Per the timeline posted at TheCut.com, during the 1820s-1830s:
Abortifacient (abortion-inducing) herbs and fungi such as savin, pennyroyal, and ergot often kill the women who use them. States begin to pass poison-control measures, the country’s first abortion-regulation statutes.
The state of Connecticut was the first to ban abortifacient herbs and fungi for abortions after quickening and made it punishable with a life sentence. Such laws did nothing to stem abortions. What set the stage for the current abortion debate was the same faction that bears a heavy responsibility for America’s rising maternal mortality rate. According to Prochoice.org:
The strongest force behind the drive to criminalize abortion was the attempt by doctors to establish for themselves exclusive rights to practice medicine. They wanted to prevent “untrained” practitioners, including midwives, apothecaries, and homeopaths, from competing with them for patients and for patient fees.
The best way to accomplish their goal was to eliminate one of the principle procedures that kept these competitors in business. Rather than openly admitting to such motivations, the newly formed American Medical Association (AMA) argued that abortion was both immoral and dangerous. By 1910 all but one state had criminalized abortion except where necessary, in a doctor’s judgment, to save the woman’s life. In this way, legal abortion was successfully transformed into a “physicians-only” practice.
That’s right. The anti-abortion movement was launched as a medical industry business move. And again, these laws did nothing to curb the incidence of abortion.
As time went on, new abortion methods and new organizations established to perform abortion despite abortion’s illegality. Women were so desperate to control their own bodies and destinies that they were taking all kinds of risks to have abortions. Scores of women died and others were being admitted to hospitals for botched and incomplete abortions.
In 1964, Geraldine Santoro’s death became the driving force for the pro-choice movement when her coroner’s picture was published in Ms magazine. According to this site:
Gerri was 6 1/2 months pregnant in June 1964. Gerri’s boyfriend obtained a medical book and borrowed some surgical equipment. They went to a motel where Dixon tried to perform the abortion. When the attempt failed, when it all went terribly wrong, Dixon fled the scene, leaving her there to die, alone, in this cold impersonal hotel room. She was bleeding profusely and tried with towels to stop it but she couldn’t.
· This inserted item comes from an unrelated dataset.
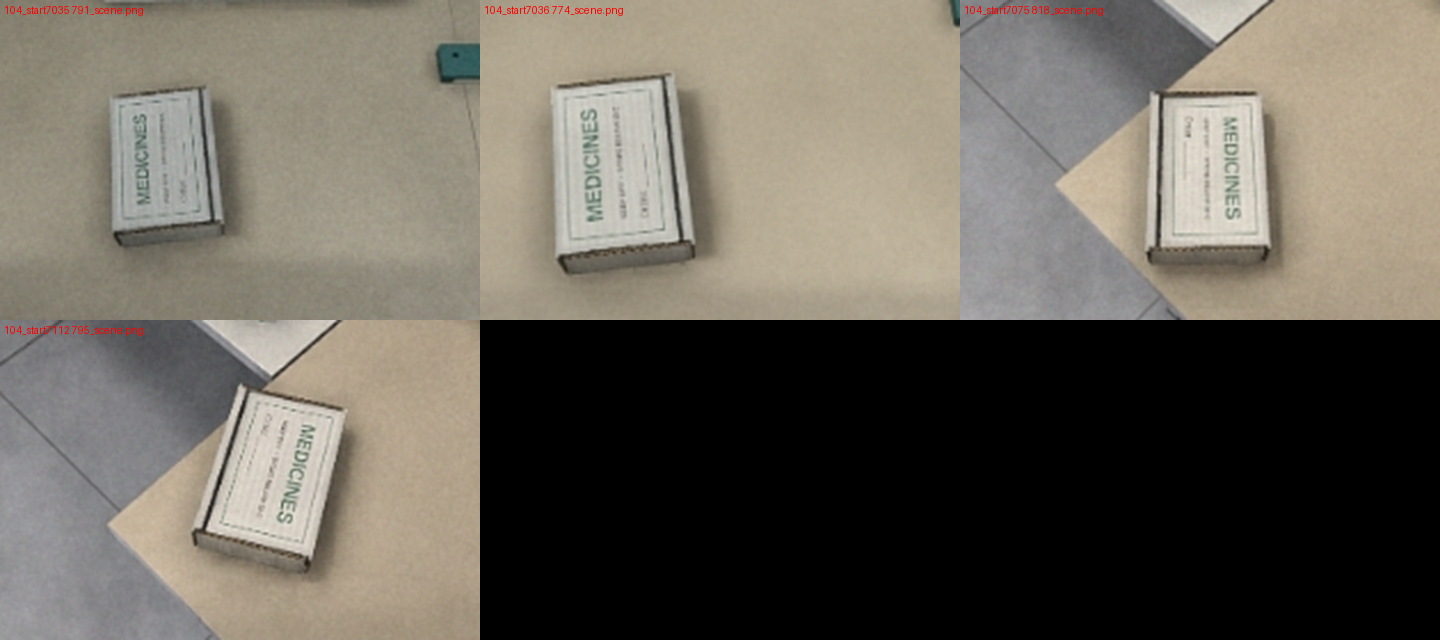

Nine years later, following a series of states allowing for legalization of abortion, the Roe V. Wade decision granted women the right to terminate pregnancies under the 14th amendment. But today, that right is slowly and surely being undermined.
I know that most folks do not know the history I’ve referenced in this blog. Before 24 hours ago, I certainly didn’t. But just like I challenge myself to understand the who, what, when, why and how of any situation, I challenge anyone and everyone reading this blog to always dig for the truth of any matter. Abortion was not deemed illegal or immoral, even by the church, until a single industry wanted to cement its financial standings. Who stands to benefit from the demise of abortion rights today?
Powerful statements. Thank you for providing better awareness of this issue.
It is criminal that in this day and age there are people who believe they have the right to choose what someone else can do with their body.
Thanks for reading.
What I’ve noticed in delving into the history of discrimination in all of its various forms is that this type of control is central to maintaining the status quo of who has power and who doesn’t. Leslie Reagan’s book specifically talks about how the AMA’s movement to criminalize abortion and position the medical industry was in direct response to women who were attempting to enter the field to continue to practice the services they’d been providing all along. We have to do better…and that starts with really taking a deeper look at history.